Bend over so that you won't see it coming.
Our printed, fiat monetary system, with manipulated interest rates, courtesy of the Federal Reserve, is the bedrock foundation of the progressive nanny-state, and the political life-spring for the Democrat Party.
Hmm...low interest, high risk, what’s not to like?
F Emanuel and Chicago.
Al Capone’s lawyer took more responsibility for his misdeeds than all the Chicago politicians put together.
The politicians and the union bosses are the real mobsters.
I’d make them secure the bonds with O’Hare. That’s about the only Chicago has that I’d want when they default.
1. A concerted and aggressive effort to rid the city of gangs. This might require unusual measures, including the involvement of the National Guard and/or military.
2. Substantially lowering the tax burden on businesses/corporations that could locate there. This could include a ‘tax-free’ incentive period for entrepreneurs and start ups.
3. Measures to counter the entrenched Chicago cronyism, and political corruption.
4. Make Chicago, and Illinois ‘right to work’, and counter the influence of corrupt labor unions.
5. Revitalize as much of the South Side as possible. For example, there is a large swath of lakefront property where US Steel Southworks used to be. This is prime real estate, and if developed properly could be a nidus of growth for the South Side that would grow beyond it's boundaries. This would require, of course, efforts to make these areas safer. Given that the University of Chicago is down there, it could also be targeted for biotech development and other types of tech - kind of like the Research Triangle in North Carolina. This kind of growth could be linked to increased educational initiatives and programs in the local community.
This is just a start. That said, it won't happen, because Illinois politics is corrupt and the Democrats and labor unions are entrenched.
No thanks. Price them to the risk, and I might be interested.
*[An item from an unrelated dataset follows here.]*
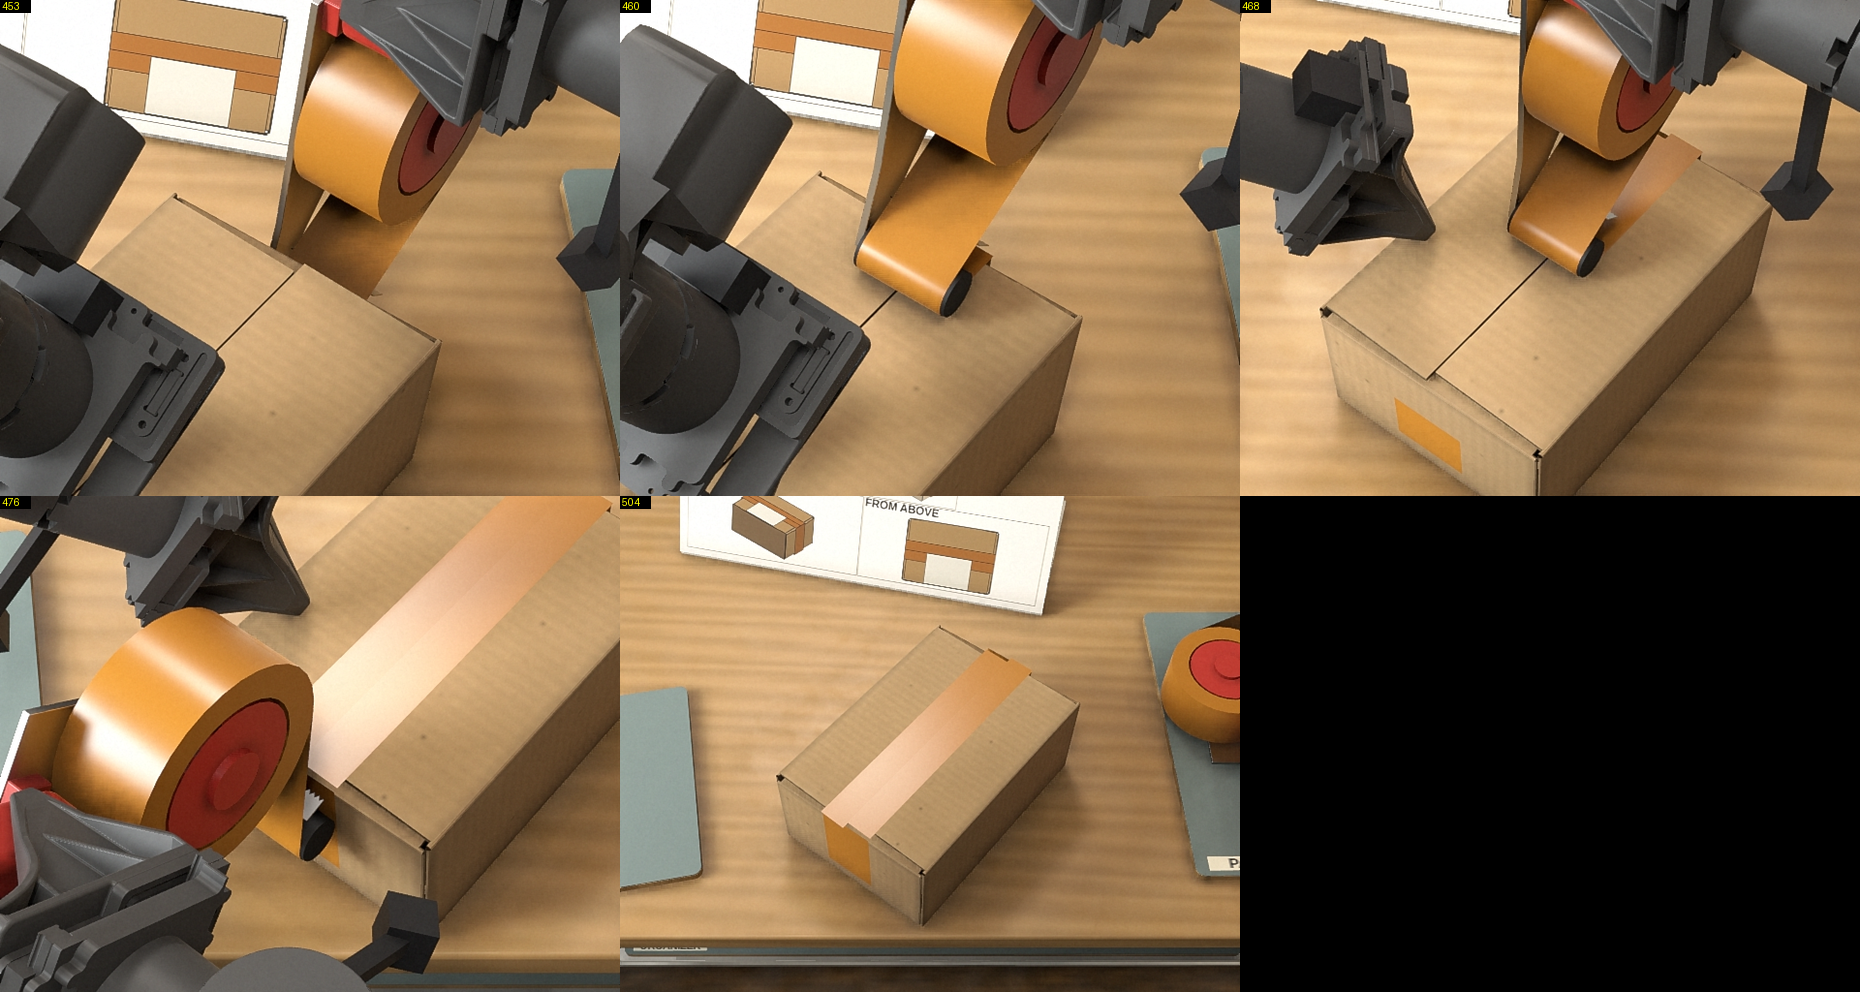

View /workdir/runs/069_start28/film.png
Say 11%?
There are lots of Pauls in this world who would be gone were it not for robbed Peters
There ought to be a law against something like this . . .
Ironically, assuming anyone is stupid enough to buy a CHICAGO UNDERFUNDED DEFINED BENEFITS PENSION Bonds returning LOW INTEREST, this plan would work only as long as President Trump can control US Economic Policy (return of Rat control will crash the economy), and only if Chicago refused any PC investments, which they will certainly require.
This brilliant plan will more than double the size of the coming financial collapse of Chicago, which the citizens and investors well deserve.
Municipalities like Chicago have let unionized government employees put them so far in debt that there is nothing that can save them.
Borrowing billions only increases the indebtedness and postpones the collapse.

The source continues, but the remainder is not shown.